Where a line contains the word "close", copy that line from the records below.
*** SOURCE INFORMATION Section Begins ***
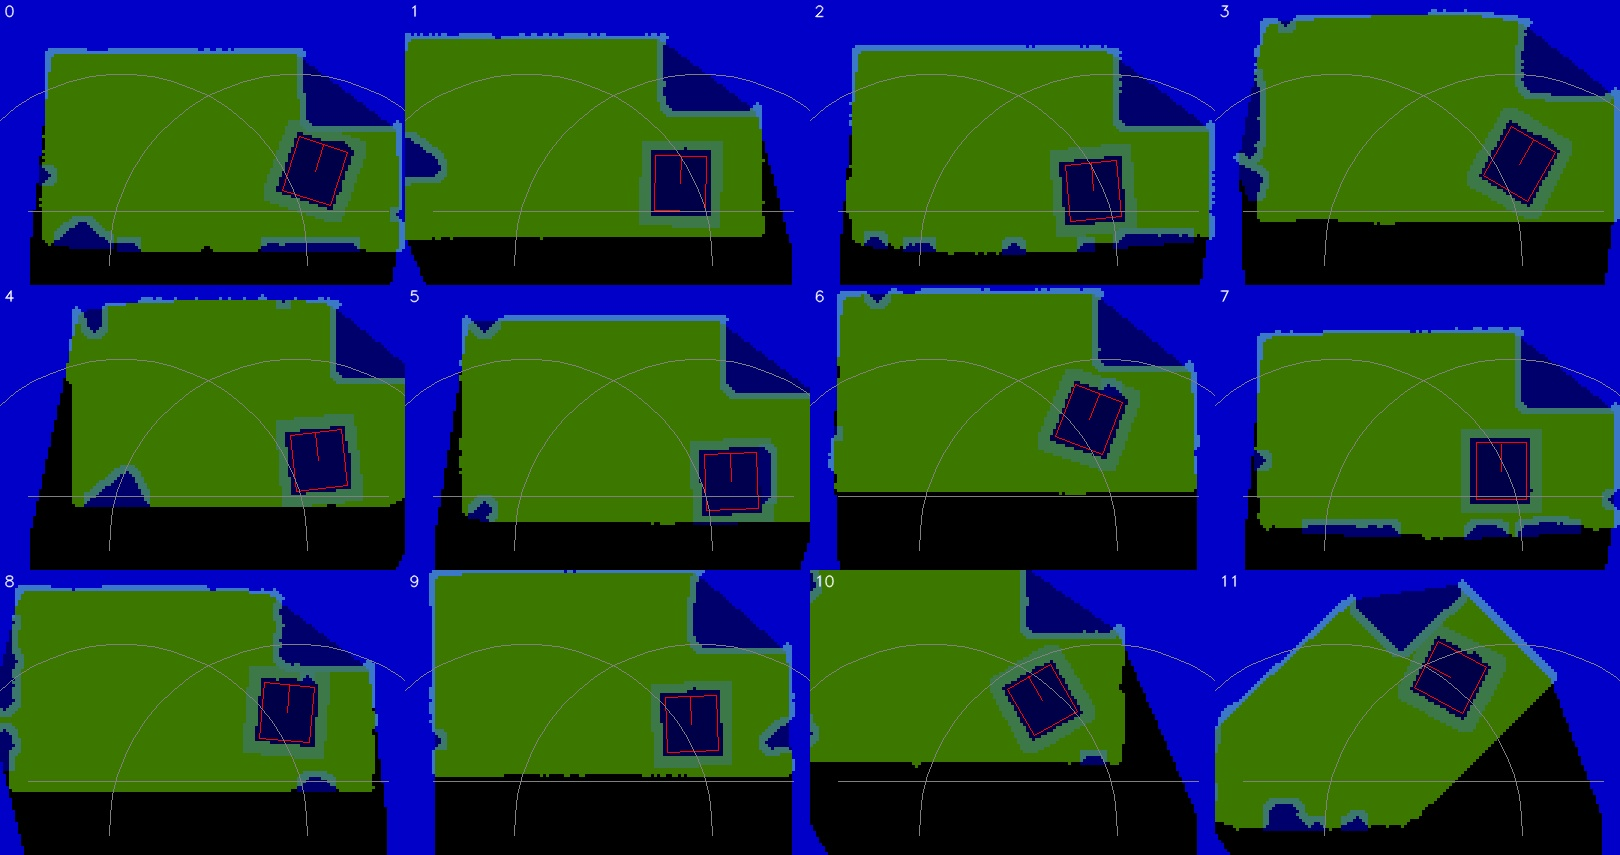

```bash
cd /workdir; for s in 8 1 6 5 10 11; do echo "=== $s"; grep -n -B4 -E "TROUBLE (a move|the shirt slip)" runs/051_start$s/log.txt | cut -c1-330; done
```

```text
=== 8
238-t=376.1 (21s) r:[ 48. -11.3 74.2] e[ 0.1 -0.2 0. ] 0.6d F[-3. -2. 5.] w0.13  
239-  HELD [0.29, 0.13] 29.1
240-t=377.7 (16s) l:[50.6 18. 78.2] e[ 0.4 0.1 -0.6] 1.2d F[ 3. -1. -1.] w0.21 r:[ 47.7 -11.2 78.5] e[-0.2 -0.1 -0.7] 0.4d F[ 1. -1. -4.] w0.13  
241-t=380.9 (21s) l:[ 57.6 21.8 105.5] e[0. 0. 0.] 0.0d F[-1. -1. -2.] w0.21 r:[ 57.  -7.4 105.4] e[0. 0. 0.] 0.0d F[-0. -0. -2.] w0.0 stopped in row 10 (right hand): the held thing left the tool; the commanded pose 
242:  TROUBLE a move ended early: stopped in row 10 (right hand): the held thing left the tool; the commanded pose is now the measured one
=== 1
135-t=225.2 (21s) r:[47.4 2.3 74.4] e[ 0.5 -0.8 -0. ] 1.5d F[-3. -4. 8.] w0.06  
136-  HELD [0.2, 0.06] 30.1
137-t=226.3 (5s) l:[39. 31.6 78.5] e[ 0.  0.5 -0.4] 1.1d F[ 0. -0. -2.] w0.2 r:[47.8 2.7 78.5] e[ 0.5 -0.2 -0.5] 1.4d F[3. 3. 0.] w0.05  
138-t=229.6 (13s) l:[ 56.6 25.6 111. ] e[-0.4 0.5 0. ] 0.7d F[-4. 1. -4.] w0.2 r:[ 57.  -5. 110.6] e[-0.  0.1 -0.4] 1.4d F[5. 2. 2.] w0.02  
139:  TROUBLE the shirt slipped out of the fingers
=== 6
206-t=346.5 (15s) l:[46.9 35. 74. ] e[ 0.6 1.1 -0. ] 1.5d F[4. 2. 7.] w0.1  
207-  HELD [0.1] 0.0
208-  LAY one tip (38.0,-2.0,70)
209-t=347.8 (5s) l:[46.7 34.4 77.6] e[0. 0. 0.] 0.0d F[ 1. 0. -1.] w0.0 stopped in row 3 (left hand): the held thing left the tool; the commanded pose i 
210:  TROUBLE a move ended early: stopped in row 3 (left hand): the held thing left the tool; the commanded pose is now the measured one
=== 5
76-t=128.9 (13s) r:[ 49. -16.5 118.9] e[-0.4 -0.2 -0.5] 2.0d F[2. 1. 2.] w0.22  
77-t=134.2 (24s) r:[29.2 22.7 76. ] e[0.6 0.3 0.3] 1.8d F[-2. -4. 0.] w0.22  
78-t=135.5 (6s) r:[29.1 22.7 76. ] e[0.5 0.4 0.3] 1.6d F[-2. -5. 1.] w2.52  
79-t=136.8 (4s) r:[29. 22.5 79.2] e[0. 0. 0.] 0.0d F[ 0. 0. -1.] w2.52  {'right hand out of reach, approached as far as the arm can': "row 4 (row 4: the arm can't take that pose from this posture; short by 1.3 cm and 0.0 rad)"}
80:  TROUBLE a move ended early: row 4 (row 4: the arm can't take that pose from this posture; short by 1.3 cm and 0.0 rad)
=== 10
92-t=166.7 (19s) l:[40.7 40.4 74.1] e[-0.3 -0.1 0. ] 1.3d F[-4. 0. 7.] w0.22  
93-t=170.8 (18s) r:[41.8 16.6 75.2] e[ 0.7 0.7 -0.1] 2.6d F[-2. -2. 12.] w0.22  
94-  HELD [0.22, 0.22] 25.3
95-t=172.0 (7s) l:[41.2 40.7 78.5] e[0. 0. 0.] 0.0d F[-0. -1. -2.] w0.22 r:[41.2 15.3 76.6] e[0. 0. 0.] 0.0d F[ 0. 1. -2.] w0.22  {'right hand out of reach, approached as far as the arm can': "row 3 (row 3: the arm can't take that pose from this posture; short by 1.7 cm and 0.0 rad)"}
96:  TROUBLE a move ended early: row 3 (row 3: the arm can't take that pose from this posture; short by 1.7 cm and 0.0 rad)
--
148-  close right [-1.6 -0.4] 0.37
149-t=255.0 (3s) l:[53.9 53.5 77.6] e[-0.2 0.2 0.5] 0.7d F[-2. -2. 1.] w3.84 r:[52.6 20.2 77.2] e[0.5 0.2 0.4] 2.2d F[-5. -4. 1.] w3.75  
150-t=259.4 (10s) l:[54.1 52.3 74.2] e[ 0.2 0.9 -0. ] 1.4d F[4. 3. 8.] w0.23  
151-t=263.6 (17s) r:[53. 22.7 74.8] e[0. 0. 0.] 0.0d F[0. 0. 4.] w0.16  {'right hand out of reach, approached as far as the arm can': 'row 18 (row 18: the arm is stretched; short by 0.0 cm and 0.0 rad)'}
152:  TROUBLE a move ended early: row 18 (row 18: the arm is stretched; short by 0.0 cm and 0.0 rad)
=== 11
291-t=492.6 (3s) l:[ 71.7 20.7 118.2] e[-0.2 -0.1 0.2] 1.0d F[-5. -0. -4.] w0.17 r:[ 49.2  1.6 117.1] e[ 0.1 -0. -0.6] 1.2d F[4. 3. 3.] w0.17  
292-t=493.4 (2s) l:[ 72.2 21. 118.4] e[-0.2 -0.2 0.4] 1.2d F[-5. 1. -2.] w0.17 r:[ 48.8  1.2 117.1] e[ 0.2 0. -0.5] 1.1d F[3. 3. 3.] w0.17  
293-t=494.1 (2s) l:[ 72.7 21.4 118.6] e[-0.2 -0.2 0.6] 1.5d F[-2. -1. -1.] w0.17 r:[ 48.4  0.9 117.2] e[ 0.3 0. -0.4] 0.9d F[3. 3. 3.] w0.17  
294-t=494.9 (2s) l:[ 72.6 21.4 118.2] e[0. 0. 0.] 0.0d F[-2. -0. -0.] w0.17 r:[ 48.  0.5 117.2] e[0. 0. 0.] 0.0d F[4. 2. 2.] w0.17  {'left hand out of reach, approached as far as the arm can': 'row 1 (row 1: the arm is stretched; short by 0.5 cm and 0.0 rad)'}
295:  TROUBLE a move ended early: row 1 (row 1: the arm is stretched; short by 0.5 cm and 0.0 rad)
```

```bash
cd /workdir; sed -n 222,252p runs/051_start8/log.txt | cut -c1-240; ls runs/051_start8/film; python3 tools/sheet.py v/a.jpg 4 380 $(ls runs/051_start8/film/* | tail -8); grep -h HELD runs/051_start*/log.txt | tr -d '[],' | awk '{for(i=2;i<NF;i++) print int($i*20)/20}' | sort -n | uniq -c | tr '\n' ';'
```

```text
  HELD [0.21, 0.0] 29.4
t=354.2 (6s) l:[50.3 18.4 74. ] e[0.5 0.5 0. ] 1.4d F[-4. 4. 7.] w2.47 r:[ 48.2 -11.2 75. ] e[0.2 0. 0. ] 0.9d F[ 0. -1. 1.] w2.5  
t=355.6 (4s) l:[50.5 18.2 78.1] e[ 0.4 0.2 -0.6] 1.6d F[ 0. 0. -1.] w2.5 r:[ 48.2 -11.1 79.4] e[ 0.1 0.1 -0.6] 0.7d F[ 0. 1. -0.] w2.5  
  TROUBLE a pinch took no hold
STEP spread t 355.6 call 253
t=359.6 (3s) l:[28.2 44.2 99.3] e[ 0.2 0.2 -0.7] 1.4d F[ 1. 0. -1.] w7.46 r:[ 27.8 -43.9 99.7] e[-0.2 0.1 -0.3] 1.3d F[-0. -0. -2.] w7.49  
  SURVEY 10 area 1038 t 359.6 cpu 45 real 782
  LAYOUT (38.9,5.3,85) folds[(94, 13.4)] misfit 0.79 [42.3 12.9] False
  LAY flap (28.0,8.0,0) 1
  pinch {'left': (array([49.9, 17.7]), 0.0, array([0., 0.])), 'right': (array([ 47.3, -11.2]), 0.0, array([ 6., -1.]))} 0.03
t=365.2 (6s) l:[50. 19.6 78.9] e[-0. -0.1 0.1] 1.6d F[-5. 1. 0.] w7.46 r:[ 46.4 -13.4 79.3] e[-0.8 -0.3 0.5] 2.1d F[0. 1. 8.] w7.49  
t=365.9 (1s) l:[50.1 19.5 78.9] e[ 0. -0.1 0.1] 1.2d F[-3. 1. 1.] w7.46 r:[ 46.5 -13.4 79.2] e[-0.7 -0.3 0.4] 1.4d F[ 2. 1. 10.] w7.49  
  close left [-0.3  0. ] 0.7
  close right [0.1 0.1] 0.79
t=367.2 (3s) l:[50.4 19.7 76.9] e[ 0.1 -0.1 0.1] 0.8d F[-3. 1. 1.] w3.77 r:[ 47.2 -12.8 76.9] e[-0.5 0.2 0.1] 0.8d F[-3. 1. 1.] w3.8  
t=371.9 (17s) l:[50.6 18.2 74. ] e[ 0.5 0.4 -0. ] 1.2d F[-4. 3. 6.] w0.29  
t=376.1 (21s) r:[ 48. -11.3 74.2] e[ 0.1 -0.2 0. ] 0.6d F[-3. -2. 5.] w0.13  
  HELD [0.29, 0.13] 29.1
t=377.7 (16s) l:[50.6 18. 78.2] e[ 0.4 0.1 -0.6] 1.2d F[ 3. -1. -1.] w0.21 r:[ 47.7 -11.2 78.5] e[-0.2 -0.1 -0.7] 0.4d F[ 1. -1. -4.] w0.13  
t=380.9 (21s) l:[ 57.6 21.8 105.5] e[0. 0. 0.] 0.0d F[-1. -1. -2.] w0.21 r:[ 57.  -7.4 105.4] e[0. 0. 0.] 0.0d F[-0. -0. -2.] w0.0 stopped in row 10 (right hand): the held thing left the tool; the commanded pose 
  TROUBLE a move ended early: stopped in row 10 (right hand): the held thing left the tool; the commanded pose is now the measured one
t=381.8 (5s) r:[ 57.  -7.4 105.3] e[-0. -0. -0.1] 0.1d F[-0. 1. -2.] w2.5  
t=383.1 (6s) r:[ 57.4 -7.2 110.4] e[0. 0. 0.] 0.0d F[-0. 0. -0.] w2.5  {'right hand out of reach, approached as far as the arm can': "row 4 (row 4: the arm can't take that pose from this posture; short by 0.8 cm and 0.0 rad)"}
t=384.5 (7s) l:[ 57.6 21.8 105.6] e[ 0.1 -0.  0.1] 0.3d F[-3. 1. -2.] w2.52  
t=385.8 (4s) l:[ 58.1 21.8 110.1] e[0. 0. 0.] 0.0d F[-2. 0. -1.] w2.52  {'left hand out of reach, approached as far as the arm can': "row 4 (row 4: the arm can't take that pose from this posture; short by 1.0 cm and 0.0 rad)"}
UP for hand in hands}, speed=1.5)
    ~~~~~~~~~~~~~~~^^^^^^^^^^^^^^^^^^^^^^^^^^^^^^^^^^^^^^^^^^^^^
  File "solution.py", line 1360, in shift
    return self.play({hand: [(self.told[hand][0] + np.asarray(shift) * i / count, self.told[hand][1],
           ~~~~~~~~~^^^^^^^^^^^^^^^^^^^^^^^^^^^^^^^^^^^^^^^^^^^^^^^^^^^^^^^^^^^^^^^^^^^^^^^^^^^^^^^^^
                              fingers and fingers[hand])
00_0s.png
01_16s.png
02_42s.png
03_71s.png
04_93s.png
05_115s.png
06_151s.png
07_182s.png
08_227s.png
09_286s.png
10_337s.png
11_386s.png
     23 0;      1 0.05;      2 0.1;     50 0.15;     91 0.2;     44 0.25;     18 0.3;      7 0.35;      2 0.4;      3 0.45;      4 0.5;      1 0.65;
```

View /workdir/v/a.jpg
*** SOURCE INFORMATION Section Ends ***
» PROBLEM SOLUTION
148-  close right [-1.6 -0.4] 0.37
  close left [-0.3  0. ] 0.7
  close right [0.1 0.1] 0.79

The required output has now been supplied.